He was at present perfectly comfortable in his anomalous position regarding a search round the sea-coast for a Jay he knew to be in the Brown Borough.
“If I am going to work, I must go,” said Anonyma. “Russ and I will go together as far as the Underground.”
She looked at herself in the glass. The scarlet bird in her hat had an arresting expression. As she was putting on her gloves she said, “I’m sorry, Kew, about your disappointment, not finding Nana at home last night. But I told you so.”
She had no fear of this much-shunned phrase.
“Never mind,” said Kew mildly. “We’ll put Christina on the track to-morrow.”
Mr. Russell said a polite Good-bye to his Hound, and accompanied his friend Anonyma to the Underground. That was a fateful little journey for him.

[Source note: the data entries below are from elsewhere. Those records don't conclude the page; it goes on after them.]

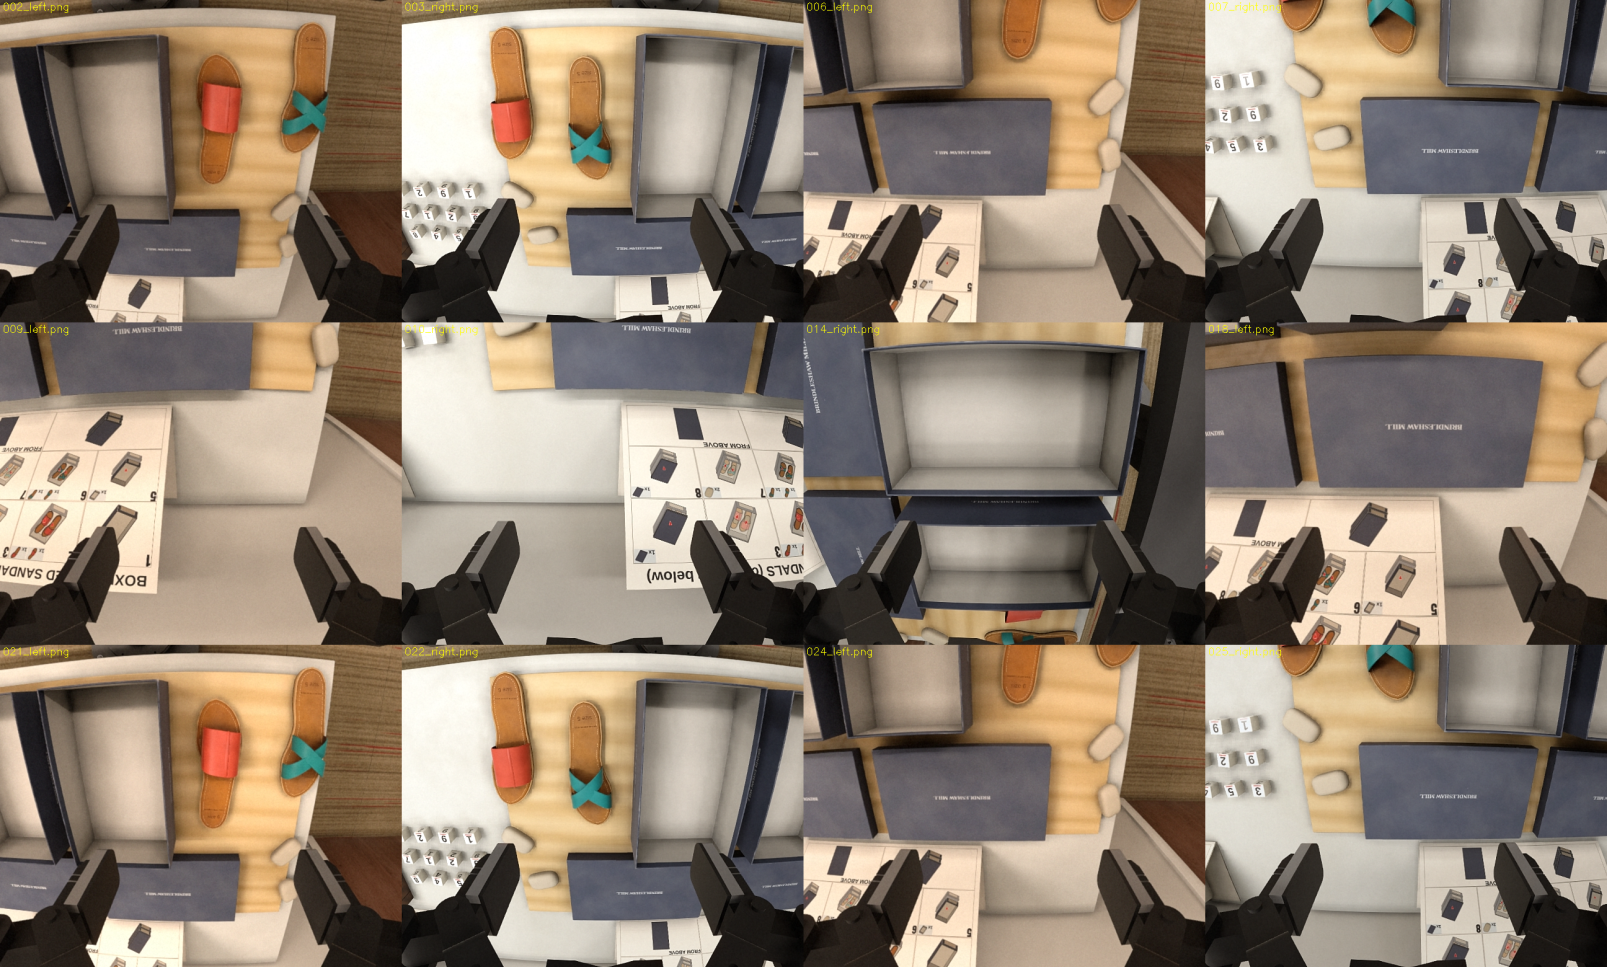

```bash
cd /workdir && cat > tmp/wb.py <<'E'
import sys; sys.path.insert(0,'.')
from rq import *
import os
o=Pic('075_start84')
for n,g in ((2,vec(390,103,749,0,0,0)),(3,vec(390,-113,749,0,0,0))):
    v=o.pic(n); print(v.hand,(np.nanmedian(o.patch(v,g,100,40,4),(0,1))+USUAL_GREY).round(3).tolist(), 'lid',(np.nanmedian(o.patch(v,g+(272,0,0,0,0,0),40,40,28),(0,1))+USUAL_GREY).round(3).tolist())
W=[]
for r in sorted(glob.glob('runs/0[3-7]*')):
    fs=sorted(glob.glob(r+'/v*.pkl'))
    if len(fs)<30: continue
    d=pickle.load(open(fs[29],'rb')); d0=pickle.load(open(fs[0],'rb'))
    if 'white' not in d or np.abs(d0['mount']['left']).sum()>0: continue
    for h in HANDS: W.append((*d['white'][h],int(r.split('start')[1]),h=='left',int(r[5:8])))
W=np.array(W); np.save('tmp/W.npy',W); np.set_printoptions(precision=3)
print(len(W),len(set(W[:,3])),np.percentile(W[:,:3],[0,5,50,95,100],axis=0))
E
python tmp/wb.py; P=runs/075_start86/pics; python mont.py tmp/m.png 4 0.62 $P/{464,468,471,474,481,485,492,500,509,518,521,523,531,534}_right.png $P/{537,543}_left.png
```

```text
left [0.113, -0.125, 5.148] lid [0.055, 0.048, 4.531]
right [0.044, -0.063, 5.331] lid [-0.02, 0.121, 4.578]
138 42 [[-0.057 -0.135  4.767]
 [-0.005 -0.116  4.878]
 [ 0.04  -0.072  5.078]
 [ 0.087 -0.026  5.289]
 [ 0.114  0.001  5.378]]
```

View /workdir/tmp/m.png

As he turned from Anonyma’s side at the bookstall, he noticed a ’bus positively beckoning to him. It had a lady conductor, and she was poised expectantly, one hand on the bell and the other beckoning to Mr. Russell. His nature was docile, and the ’bus was bound for Chancery Lane, his destination. He mounted the ’bus.
I need hardly tell you that a ’bus that makes deliberate advances to the public is the rarest sight in London. The self-respecting ’bus looks upon the public as dust beneath its tyres. Even a Brigadier-General with red tabs, on his way to Whitehall, looks pathetically humble waggling his cane at a ’bus. All ’bus-drivers have a kingly look; it comes from their proud position. The rest of the world is only worthy to communicate with that noble race by means of nods and becks and wreathed smiles.
“Chancery Lane, please,” said Mr. Russell. “But why did you stop specially for me?”
“I thought your wife hailed me, sir,” lied the ’bus-conductor.
Any allusion to his wife mildly annoyed Mr. Russell. “Not my wife,” he said. “Merely a friend.”
“Oh, I beg your pardon, sir,” said the ’bus-conductor, and underlined the “beg” with the ting of her ticket-puncher. She was rather a darling ’bus-conductor, because she was also Jay. She had a short, though not a fat face, soft eyes, and very soft hair cut short to just below the lobes of her ears.
A gentleman with dingy but elaborate boot-uppers hailed and mounted the ’bus. “Shufftesbury Uvvenue?” he asked. He said it that way, of course, because he was a Shakespearian actor. The ’bus-conductor gave him his ticket, and then took her stand upon her platform, more or less unaware that Mr. Russell and the actor, both next to the door and opposite to each other, were looking at her with a pleased look.
Mr. Russell thought for some time, and then he said, “’T’s a b’tiful day.”
“That’s what it is,” replied the ’bus-conductor. “I wonder if it’s wrong to enjoy being a ’bus-conductor?”
“I shouldn’t think so,” said Mr. Russell cautiously. “Why?”
The ’bus-conductor waved her hand towards a State hint that shouted in letters six foot high from an opposite wall: “Don’t use A motor car for pleasure.” Mr. Russell read it very carefully and said nothing.